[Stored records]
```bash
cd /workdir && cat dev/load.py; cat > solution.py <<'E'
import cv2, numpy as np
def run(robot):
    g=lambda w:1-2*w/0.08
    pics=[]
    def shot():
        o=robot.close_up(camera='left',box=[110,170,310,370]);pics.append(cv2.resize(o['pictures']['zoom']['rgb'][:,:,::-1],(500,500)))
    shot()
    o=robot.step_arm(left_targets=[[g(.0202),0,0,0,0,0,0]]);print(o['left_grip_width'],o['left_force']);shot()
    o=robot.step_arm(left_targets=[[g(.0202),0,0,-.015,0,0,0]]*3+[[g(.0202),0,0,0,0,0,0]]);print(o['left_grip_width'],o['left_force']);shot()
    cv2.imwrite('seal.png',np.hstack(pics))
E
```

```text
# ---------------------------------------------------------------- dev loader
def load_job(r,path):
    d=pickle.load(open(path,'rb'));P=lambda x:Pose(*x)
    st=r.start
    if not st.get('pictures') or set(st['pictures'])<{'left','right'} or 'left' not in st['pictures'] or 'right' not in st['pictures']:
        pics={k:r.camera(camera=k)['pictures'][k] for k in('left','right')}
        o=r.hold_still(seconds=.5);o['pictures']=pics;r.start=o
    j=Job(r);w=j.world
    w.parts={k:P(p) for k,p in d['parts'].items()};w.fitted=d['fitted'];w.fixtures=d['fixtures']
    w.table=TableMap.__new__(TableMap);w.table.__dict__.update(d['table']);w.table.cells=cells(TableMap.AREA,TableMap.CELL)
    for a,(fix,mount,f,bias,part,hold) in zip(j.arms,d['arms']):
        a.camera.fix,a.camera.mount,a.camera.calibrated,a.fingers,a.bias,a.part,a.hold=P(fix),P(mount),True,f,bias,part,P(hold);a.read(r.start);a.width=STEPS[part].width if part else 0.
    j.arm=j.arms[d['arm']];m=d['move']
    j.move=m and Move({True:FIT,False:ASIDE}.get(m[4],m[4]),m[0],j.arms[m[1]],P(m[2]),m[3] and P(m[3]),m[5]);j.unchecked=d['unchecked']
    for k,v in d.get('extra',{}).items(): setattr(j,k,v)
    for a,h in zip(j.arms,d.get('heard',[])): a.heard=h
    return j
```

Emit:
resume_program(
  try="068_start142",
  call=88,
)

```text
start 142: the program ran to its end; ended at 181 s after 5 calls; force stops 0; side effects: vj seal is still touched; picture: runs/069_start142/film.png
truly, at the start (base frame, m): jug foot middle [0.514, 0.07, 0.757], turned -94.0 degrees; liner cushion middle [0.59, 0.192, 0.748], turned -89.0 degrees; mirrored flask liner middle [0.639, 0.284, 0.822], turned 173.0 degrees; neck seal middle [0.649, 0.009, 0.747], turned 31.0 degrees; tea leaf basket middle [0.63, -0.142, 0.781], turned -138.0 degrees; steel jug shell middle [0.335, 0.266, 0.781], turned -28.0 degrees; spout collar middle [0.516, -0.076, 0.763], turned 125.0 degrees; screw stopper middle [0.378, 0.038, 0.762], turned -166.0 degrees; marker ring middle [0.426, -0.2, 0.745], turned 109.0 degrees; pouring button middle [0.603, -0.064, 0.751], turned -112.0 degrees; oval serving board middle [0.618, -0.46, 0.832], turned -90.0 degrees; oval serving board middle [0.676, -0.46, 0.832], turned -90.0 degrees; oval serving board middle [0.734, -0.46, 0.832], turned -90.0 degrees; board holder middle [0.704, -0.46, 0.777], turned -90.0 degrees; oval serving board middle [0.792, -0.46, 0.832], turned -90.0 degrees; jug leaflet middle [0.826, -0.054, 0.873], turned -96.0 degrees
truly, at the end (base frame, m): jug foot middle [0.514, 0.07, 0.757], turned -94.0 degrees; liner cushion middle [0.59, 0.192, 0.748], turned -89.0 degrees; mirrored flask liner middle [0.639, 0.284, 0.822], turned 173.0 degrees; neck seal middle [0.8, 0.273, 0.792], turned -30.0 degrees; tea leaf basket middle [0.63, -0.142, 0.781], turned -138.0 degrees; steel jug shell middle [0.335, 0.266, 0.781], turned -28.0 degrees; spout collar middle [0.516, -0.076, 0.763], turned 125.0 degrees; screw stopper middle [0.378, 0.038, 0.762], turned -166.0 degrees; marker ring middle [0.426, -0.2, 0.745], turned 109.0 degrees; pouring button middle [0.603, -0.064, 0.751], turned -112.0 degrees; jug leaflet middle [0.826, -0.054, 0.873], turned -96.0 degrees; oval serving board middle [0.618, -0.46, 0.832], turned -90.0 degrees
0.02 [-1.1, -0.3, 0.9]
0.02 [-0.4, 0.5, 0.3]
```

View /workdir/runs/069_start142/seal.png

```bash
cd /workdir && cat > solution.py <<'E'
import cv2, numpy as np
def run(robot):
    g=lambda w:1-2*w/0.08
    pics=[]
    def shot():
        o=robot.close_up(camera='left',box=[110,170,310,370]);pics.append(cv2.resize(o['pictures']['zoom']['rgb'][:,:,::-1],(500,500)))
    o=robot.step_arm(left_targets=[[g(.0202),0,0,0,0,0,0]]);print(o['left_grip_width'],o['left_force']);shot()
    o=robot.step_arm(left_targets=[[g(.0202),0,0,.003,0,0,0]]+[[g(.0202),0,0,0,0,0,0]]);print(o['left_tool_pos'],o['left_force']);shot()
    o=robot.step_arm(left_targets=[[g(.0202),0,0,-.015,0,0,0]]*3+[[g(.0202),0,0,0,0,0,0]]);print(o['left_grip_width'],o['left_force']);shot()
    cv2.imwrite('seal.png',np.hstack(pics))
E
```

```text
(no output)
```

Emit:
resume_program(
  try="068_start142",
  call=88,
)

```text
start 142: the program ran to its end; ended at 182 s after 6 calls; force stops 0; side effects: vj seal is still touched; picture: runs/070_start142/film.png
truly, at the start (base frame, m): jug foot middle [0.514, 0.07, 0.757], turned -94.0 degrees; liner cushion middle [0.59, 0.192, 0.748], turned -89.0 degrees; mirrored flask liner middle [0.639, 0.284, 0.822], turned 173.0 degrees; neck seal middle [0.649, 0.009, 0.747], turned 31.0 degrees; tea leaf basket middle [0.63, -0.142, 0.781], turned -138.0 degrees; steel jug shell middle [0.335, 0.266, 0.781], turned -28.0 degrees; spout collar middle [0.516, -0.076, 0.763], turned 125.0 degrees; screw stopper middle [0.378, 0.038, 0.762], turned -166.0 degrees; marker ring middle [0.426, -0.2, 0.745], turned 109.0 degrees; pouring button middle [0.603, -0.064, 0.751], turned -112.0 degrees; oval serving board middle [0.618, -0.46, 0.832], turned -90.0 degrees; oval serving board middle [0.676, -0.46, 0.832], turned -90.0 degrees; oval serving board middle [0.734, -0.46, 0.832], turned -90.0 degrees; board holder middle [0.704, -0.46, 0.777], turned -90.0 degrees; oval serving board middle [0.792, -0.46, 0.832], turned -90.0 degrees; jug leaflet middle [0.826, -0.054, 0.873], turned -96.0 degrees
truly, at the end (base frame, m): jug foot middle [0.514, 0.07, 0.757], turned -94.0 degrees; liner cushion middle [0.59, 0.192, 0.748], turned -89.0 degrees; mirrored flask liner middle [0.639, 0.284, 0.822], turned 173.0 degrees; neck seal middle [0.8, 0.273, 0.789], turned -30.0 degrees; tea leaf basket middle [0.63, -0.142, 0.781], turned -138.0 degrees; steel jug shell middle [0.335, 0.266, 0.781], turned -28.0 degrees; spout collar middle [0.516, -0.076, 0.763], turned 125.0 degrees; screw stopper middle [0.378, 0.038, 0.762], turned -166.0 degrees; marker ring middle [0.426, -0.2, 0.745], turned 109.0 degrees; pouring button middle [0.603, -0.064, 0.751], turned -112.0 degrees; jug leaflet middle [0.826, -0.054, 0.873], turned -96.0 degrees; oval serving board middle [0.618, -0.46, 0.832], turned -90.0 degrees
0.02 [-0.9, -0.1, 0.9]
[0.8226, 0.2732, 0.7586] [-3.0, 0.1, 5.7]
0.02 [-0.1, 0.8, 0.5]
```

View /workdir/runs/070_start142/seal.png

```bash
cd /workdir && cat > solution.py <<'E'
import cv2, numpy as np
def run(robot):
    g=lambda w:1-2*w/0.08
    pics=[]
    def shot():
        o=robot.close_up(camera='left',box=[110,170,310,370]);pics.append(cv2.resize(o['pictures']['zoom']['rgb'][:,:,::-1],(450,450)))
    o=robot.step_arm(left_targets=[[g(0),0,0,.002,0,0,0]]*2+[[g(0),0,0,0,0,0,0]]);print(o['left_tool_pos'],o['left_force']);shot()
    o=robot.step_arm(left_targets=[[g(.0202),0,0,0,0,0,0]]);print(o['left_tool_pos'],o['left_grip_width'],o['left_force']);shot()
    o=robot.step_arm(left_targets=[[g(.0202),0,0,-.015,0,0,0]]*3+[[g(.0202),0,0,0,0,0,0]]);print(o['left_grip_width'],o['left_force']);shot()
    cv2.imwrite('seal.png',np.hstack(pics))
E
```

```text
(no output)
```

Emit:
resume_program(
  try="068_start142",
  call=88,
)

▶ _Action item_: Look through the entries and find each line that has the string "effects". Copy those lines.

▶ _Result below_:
start 142: the program ran to its end; ended at 181 s after 5 calls; force stops 0; side effects: vj seal is still touched; picture: runs/069_start142/film.png
start 142: the program ran to its end; ended at 182 s after 6 calls; force stops 0; side effects: vj seal is still touched; picture: runs/070_start142/film.png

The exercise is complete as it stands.